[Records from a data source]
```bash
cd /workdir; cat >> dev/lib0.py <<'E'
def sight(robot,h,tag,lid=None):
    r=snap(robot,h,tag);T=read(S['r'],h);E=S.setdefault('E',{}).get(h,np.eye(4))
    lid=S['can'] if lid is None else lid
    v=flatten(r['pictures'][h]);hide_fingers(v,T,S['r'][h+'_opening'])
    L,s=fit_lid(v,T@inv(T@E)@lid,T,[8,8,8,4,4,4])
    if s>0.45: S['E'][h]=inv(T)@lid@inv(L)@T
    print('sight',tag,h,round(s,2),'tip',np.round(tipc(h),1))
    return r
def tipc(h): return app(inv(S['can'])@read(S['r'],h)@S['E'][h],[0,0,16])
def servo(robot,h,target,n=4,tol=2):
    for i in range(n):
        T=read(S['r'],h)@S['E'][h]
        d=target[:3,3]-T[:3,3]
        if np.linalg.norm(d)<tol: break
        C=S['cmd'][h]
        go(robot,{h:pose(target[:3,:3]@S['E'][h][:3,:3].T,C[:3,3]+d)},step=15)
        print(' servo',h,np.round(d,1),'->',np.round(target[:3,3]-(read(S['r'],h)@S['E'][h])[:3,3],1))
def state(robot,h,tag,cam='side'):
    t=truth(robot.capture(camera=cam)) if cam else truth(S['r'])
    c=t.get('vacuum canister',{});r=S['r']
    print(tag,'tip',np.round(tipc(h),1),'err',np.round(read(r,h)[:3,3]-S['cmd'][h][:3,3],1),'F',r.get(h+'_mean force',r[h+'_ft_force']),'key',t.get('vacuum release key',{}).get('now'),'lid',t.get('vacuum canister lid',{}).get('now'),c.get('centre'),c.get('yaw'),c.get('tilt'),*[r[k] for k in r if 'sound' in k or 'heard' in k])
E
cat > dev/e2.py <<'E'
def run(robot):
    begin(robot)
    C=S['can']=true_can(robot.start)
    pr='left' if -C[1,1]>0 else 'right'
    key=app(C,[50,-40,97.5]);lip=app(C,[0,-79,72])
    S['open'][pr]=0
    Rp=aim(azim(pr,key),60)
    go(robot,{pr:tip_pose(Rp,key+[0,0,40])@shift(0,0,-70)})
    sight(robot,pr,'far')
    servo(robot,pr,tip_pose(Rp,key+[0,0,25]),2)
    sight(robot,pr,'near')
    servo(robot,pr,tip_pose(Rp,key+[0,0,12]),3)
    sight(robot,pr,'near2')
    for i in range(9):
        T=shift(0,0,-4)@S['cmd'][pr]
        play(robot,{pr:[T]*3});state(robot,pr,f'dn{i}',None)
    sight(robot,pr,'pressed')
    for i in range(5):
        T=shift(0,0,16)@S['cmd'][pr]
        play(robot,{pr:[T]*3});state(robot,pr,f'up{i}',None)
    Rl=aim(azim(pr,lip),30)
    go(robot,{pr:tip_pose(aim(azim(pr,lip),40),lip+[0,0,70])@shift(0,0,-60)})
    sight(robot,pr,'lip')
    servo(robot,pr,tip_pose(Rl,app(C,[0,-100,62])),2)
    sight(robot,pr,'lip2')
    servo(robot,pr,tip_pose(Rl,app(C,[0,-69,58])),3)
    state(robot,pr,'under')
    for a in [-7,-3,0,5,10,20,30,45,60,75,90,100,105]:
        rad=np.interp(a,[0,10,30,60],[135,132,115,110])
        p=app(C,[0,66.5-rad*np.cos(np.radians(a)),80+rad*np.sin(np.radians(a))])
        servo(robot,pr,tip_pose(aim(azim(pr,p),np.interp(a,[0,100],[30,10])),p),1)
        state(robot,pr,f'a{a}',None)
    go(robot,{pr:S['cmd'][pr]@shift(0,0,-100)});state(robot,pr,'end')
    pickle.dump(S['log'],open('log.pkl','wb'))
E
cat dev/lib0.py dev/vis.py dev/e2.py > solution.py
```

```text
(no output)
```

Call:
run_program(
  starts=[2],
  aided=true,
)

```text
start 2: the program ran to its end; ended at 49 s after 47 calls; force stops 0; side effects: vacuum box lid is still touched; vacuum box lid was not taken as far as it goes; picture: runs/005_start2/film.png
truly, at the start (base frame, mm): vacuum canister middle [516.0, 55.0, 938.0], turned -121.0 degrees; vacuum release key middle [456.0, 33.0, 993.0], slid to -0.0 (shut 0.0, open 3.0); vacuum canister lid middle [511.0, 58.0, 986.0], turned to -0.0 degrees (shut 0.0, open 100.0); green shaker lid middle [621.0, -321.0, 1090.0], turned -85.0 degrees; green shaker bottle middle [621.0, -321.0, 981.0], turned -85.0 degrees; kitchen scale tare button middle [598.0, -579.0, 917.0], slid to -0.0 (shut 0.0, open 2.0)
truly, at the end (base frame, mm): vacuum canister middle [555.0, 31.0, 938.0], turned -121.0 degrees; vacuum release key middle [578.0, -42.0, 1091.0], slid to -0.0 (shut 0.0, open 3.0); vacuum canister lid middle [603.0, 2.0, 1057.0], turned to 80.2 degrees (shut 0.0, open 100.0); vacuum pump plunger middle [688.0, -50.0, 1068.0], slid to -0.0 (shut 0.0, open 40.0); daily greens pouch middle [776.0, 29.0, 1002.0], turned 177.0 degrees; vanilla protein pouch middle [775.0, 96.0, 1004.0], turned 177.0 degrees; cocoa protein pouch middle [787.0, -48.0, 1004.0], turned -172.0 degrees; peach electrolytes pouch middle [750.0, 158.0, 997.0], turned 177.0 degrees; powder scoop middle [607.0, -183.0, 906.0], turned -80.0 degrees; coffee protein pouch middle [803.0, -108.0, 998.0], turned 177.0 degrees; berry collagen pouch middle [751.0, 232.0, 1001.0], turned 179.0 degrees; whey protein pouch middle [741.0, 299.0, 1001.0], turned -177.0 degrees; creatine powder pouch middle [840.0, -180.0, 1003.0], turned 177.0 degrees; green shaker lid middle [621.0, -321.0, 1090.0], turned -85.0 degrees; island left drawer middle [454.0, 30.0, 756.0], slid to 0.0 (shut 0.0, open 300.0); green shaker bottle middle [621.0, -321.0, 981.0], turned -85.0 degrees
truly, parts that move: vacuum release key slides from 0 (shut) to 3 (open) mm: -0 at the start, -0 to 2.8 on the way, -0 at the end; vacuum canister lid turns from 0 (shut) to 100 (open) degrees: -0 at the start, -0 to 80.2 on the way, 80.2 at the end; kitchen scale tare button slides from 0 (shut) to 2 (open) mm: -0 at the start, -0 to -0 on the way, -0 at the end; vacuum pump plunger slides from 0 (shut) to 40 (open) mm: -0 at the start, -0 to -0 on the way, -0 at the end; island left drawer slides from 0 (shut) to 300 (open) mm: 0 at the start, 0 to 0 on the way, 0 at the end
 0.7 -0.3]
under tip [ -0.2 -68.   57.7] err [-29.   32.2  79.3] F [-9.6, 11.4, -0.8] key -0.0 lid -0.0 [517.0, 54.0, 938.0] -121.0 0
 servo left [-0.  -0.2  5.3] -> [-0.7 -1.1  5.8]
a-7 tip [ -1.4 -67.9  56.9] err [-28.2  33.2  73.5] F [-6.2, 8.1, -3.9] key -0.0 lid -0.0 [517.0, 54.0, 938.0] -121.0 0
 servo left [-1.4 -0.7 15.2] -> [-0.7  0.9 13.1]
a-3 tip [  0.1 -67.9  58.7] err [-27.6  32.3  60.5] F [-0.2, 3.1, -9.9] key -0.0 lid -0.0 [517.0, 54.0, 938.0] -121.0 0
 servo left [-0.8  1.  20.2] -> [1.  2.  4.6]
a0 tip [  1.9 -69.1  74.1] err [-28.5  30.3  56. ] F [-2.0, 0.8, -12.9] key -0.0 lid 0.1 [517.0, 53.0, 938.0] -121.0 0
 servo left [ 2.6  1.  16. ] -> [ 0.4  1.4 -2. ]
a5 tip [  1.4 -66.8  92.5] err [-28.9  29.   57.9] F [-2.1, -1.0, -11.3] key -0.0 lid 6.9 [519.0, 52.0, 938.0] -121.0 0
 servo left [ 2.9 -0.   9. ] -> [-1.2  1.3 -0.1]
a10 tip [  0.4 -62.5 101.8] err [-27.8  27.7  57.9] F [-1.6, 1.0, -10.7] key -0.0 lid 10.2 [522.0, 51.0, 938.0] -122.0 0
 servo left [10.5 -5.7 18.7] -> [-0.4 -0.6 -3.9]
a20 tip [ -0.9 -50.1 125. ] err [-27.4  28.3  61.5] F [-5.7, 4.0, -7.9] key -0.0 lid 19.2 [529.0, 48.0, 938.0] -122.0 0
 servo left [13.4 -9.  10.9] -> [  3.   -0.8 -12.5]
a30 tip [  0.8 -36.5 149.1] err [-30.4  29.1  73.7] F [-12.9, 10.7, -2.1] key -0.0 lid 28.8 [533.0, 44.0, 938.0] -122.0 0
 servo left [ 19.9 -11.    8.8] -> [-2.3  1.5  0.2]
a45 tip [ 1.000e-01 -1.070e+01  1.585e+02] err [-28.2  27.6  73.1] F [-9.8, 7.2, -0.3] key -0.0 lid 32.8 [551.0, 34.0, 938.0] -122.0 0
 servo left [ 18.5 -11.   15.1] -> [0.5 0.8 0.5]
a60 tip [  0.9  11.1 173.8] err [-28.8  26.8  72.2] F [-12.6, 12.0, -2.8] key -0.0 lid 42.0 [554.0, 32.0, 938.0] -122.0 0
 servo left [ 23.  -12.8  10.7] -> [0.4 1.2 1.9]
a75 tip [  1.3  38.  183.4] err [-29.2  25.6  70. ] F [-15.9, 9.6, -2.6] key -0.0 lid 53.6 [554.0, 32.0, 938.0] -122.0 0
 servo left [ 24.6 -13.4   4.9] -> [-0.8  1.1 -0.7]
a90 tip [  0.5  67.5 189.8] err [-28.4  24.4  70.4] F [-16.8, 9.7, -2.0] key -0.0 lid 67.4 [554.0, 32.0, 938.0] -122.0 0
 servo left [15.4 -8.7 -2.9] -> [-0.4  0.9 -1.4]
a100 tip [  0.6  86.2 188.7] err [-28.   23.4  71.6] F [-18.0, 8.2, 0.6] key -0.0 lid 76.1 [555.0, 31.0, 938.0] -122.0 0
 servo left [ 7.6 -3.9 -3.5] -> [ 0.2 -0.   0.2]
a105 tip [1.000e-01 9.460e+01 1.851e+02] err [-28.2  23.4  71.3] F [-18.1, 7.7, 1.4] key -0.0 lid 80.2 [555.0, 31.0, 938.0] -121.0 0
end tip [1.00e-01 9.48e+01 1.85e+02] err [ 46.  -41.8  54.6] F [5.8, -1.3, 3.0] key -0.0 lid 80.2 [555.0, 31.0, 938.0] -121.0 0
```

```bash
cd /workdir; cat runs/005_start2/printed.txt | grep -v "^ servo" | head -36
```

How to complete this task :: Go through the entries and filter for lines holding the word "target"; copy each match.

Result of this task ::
def servo(robot,h,target,n=4,tol=2):
        d=target[:3,3]-T[:3,3]
        go(robot,{h:pose(target[:3,:3]@S['E'][h][:3,:3].T,C[:3,3]+d)},step=15)
        print(' servo',h,np.round(d,1),'->',np.round(target[:3,3]-(read(S['r'],h)@S['E'][h])[:3,3],1))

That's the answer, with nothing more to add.